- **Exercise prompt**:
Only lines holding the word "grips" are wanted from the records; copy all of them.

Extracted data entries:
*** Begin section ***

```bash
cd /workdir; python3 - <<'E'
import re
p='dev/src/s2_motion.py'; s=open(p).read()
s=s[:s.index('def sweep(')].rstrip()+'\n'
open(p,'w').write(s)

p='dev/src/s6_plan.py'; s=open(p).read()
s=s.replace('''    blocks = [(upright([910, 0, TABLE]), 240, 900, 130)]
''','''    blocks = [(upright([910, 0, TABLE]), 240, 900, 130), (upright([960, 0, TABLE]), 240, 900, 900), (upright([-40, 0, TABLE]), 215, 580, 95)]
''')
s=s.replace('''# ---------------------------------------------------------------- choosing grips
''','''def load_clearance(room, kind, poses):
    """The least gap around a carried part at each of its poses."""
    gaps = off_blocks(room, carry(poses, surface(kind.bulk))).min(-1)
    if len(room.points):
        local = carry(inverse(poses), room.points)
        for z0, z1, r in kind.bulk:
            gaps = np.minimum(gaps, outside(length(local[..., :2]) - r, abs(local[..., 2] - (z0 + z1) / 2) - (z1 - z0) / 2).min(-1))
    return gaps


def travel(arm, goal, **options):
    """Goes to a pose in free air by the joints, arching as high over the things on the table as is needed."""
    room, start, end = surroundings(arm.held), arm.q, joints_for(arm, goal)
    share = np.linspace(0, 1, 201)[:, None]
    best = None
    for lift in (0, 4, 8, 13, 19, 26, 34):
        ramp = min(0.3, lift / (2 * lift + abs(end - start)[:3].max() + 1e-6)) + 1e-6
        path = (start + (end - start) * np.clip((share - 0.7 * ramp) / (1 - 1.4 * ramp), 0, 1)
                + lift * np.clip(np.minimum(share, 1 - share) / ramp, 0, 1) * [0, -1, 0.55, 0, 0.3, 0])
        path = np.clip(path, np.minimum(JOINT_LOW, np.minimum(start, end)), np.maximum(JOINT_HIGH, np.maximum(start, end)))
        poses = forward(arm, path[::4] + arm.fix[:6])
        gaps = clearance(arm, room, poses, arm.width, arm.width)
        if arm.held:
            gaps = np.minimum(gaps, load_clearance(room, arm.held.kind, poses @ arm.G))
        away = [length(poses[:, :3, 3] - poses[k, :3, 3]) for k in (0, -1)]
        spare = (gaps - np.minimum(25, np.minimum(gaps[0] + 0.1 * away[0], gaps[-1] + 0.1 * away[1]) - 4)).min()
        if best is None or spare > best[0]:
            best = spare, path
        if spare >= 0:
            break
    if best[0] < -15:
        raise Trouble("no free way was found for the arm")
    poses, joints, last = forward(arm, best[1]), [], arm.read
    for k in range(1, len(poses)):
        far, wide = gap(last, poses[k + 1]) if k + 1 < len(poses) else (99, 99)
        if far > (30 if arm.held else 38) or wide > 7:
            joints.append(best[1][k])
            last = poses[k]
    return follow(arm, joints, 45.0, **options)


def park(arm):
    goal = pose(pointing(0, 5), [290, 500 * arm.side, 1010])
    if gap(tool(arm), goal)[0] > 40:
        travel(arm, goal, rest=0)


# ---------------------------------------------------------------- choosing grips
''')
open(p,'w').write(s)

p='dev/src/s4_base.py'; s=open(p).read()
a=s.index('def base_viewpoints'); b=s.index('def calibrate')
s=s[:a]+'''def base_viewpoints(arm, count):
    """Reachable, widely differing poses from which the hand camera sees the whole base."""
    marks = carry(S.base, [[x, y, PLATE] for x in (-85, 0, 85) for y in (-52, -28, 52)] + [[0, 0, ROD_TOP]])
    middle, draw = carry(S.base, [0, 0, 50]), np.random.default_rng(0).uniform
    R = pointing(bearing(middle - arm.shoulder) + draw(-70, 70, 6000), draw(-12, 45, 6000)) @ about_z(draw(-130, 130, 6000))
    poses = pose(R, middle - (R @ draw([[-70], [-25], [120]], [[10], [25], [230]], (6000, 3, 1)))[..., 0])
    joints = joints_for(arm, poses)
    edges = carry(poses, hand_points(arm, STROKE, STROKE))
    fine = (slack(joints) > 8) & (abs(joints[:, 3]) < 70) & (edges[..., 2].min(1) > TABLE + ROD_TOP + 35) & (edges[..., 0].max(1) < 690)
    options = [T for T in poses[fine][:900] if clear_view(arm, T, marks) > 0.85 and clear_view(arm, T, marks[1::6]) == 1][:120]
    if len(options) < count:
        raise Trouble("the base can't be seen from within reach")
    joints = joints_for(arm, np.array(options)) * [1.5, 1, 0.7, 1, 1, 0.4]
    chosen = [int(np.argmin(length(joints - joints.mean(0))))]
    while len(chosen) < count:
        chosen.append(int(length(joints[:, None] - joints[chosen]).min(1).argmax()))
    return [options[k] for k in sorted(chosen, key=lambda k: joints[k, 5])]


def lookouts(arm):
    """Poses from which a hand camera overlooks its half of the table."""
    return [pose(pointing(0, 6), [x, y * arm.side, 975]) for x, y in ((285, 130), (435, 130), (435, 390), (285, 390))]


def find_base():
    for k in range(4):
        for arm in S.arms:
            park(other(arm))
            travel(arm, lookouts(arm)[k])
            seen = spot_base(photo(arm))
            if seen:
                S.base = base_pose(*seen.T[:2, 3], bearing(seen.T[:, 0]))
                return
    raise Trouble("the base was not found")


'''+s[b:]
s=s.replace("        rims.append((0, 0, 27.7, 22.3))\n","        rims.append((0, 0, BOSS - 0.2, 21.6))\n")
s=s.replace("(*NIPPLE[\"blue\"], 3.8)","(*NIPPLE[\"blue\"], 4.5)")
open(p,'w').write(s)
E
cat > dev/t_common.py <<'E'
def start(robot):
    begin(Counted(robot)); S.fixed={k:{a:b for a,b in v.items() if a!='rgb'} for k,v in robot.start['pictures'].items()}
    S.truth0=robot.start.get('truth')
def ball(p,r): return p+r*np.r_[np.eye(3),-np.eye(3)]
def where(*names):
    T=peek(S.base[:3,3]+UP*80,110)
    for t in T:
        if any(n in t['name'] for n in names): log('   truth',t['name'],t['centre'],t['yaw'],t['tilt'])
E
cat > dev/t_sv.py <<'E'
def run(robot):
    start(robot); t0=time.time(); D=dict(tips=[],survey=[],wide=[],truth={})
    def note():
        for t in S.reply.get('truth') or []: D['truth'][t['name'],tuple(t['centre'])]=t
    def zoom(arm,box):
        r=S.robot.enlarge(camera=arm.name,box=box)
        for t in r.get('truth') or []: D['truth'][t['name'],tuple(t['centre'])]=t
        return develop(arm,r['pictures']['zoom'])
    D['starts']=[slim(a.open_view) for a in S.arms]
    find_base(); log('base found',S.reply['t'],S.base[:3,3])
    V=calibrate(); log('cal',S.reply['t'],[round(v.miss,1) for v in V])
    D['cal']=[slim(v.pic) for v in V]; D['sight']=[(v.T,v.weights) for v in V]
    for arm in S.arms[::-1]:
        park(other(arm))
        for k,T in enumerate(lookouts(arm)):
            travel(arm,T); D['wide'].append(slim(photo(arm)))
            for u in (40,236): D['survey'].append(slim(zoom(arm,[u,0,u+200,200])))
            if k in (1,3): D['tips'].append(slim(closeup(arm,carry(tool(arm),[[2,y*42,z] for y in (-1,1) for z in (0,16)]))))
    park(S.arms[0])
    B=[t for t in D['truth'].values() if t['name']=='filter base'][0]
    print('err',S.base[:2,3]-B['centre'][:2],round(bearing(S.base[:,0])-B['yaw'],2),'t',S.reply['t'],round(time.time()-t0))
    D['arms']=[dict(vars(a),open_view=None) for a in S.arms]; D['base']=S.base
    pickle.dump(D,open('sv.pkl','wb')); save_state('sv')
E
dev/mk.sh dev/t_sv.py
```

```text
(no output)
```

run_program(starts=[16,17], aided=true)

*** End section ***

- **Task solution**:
s=s.replace('''# ---------------------------------------------------------------- choosing grips
# ---------------------------------------------------------------- choosing grips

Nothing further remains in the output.